Lorsque l’enfant ne peut avoir ce qu’il veut, il crie ou pleure. Face au « non » du parent, il n’est pas content. Cependant il apprend qu’on ne peut tout faire ni tout avoir tout de suite. Si on lui cède tout, il se sentira dépourvu, malheureux, en colère lorsqu’il n’aura pas ce qu’il souhaite ; il ne saura pas gérer la frustration.
De plus, le petit enfant se croit tout-puissant : il pense qu’il crée les objets qu’il désire ou dont il a besoin. Cette illusion de toute-puissance, bénéfique au début de la vie, doit disparaître peu à peu. Les parents aident l’enfant à comprendre cela et l’enfant en est rassuré.

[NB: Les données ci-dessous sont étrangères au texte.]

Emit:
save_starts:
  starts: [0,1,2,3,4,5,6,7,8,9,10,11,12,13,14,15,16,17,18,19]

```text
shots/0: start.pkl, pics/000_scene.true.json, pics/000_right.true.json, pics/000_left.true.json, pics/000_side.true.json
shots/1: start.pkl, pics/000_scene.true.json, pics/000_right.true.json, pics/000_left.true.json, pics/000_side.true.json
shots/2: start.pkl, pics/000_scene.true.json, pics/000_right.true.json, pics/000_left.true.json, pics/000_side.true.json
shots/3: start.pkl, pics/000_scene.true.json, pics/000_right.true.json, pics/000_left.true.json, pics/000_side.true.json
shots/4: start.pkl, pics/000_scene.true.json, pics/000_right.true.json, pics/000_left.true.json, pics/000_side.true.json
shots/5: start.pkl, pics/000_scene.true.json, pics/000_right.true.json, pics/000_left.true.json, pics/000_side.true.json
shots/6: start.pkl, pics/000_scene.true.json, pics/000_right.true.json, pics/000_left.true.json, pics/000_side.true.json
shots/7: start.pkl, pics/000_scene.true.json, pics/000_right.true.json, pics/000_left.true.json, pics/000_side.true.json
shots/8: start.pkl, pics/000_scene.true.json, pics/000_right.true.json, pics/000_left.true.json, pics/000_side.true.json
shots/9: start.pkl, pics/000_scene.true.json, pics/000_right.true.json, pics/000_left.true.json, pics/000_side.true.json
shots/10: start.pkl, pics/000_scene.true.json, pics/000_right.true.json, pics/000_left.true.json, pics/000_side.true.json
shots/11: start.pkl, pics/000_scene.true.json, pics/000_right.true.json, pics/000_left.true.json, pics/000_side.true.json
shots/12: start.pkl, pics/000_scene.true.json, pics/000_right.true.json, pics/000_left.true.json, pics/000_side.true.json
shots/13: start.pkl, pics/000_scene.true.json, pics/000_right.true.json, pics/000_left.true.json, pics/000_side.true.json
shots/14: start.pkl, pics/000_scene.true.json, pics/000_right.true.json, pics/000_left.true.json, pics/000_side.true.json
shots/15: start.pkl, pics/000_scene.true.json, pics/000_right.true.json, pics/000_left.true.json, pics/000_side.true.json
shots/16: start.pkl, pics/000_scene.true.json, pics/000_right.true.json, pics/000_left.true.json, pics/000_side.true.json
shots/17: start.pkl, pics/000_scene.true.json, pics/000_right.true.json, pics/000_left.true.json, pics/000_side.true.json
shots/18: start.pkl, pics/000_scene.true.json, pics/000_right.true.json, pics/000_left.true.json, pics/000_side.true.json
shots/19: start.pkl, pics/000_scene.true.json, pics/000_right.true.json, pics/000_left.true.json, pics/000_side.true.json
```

Car cette toute-puissante est à la fois grisante et angoissante. En effet, s’il peut tout, cela signifie que ses pensées ou sentiments de haine peuvent avoir un effet destructeur sur les objets. Ce pouvoir est terrifiant pour lui et le conduit à des sentiments de grande culpabilité. Apprendre à renoncer fait partie de la construction de la personnalité. Peu à peu les limites sont intériorisées. L’enfant de la période de latence (6-10 ans) les connaît et a rarement besoin qu’on les lui rappelle. Puis vient l’adolescence, et la question des limites semble relancée. En même temps qu’il subit ces changements corporels et psychologiques, l’adolescent remet en question ce qu’on lui a imposé jusqu’ici. Il se sent plus fort, plus à même de comprendre, et sa pensée s’autonomise.
C’est en déconstruisant le modèle que ses parents lui proposent qu’il va construire sa personnalité. Il se peut qu’il revienne fidèlement au modèle parental après l’adolescence mais, pour l’heure, il a besoin de le remettre en question. Au fond de lui il ne souhaite pas que les règles soient toutes abolies, mais a besoin qu’elles évoluent. C’est pourquoi ce sont à la fois les parents et l’adolescent qui doivent se mettre d’accord sur de nouvelles limites. La part de responsabilité qu’il prend dans la création des règles de vie l’engage à les respecter. Toutefois ce n’est pas à lui de les poser entièrement. Car s’il ne les respecte pas, il se sentira dévalorisé. Il a besoin de cet appui contre quelque chose. La règle est donc avant tout celle des parents et il y participe.